On October 9th, I conducted a conversation with Domino’s Pizza Japan CEO Martin Steenks for the American, Australia New Zealand, and Netherlands Chambers of Commerce in Japan. My takeaways are below.
- Some of the best product development in the world comes out of Japan. Businesses that develop products for the Japanese market often find they have a compelling product for many other markets in the world.
- “Inspired product development” trumps new product development. New is not good enough. Inspired, innovative, and disruptive products rule the day.
- Drawing country managers for the ranks of franchise owners as a requirement injects entrepreneurial thinking and zeal across the entire business. It establishes immediate trust and rapport between the franchise owners and corporate headquarters as the corporate leader is one of them.
- Back office and headquarters managers and executives who work in the business allows understanding of the impact of their work, and what can or ought to be improved. You might be an accountant, IT managers, marketing manager, finance manager, or CEO. Regardless, everybody makes pizza at least a few times a year.
- Using B2C e-commerce systems for sandboxing and testing is one the best ways to test new products and extract immediate results in real-time.
- Treating failure as learning is one of the best tools for rapid innovation and improvement of results. Weekly reporting and debriefing on failures, without shame or recrimination, accelerates business growth. When was the last time you said, “Please fail, because I want the data!” to your staff—and meant it!
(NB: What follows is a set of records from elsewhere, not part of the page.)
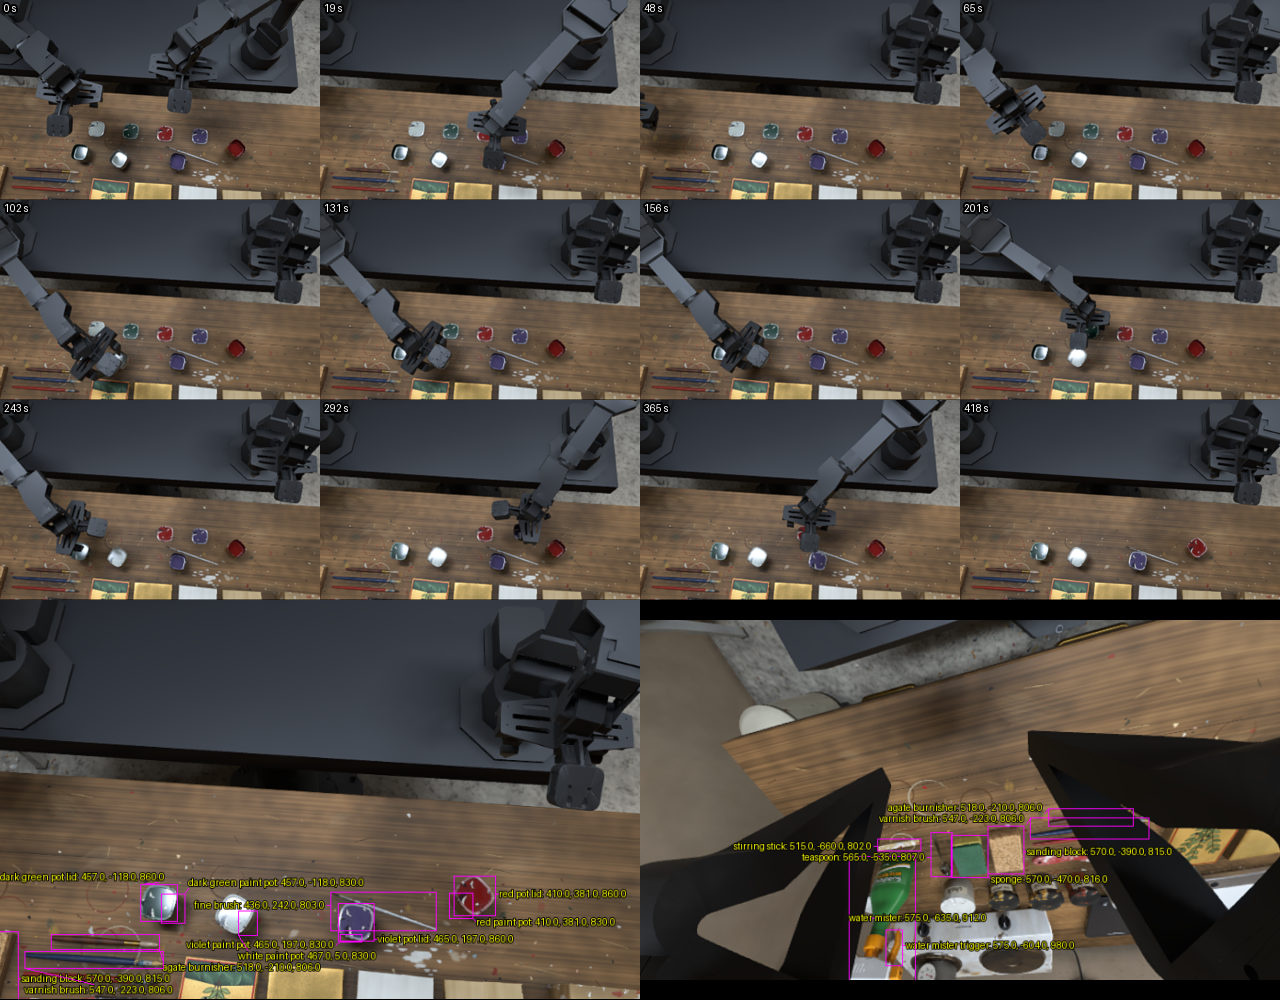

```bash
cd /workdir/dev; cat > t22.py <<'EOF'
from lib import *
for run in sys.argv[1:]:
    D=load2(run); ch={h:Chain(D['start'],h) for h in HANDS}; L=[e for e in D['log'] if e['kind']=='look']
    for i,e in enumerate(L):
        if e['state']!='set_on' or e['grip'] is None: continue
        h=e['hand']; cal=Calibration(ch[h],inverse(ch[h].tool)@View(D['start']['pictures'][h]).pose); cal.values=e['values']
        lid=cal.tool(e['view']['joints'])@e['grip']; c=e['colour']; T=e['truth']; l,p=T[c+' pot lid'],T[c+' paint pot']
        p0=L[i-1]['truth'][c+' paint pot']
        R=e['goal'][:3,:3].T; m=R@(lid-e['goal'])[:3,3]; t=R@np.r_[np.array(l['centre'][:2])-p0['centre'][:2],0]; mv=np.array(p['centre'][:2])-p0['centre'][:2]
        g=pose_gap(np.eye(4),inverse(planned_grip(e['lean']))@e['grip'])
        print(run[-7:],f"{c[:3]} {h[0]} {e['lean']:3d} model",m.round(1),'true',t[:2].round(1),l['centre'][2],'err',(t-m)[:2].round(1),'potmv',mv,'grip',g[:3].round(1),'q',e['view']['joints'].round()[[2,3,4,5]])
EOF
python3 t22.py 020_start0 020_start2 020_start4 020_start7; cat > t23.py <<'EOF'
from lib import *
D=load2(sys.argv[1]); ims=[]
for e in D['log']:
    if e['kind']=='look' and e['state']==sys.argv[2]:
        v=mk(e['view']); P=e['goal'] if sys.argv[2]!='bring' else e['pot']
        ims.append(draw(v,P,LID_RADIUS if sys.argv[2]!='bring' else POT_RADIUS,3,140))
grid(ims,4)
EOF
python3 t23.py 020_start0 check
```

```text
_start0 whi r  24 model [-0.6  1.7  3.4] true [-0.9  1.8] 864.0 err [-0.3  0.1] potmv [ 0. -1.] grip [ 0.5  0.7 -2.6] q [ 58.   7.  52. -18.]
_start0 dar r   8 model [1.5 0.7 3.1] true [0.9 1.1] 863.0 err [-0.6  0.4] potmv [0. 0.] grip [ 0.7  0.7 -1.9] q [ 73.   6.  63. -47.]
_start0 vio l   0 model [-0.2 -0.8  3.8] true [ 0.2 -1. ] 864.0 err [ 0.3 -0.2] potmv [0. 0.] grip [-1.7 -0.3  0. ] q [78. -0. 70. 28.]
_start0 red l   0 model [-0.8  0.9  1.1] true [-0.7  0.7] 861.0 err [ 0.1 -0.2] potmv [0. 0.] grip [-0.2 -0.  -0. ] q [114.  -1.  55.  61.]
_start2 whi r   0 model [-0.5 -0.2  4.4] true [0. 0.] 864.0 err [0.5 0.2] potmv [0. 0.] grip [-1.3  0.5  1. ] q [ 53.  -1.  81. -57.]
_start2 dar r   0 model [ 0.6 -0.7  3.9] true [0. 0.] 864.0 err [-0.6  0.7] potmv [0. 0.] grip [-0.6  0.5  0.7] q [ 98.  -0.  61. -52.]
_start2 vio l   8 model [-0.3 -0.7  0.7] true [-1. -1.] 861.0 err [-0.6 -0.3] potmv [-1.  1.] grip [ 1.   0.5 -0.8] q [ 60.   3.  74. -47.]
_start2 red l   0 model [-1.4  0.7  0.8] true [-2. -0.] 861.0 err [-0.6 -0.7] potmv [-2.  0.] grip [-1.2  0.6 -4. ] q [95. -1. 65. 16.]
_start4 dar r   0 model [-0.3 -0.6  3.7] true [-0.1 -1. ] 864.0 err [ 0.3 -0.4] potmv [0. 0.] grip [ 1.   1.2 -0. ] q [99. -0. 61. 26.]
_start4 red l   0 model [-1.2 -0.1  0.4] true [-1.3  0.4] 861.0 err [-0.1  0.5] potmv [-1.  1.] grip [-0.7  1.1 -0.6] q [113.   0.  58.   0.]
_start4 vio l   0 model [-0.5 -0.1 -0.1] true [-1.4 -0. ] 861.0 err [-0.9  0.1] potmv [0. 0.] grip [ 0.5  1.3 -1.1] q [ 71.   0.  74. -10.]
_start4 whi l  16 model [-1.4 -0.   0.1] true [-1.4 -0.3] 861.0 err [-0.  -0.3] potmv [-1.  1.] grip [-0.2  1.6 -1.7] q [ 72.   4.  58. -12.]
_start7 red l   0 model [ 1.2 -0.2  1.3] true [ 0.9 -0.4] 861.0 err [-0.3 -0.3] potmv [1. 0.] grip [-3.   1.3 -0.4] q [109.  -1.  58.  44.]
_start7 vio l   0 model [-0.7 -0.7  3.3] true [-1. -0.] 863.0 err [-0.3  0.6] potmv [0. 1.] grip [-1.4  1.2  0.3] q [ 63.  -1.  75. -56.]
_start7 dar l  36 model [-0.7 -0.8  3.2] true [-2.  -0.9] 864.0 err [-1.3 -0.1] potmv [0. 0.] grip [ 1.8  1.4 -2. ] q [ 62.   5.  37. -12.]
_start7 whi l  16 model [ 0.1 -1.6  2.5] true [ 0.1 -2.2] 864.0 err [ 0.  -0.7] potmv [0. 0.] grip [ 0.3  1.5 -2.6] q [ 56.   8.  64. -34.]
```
- A chat over coffee with a staff member trumps a report during an executive meeting in a conference room—as long as trust and candor are your goals.
- The success rate of franchisees who start the business during hard time exceeds that of those who start in boom times. Economic condition severity serves as crucible for forging excellence.
- Leadership capability makes a difference. An excellent leader can produce excellent results regardless of infrastructure and resource limitations or economic environment headwinds. Never let your managers blame underperformance on external factors.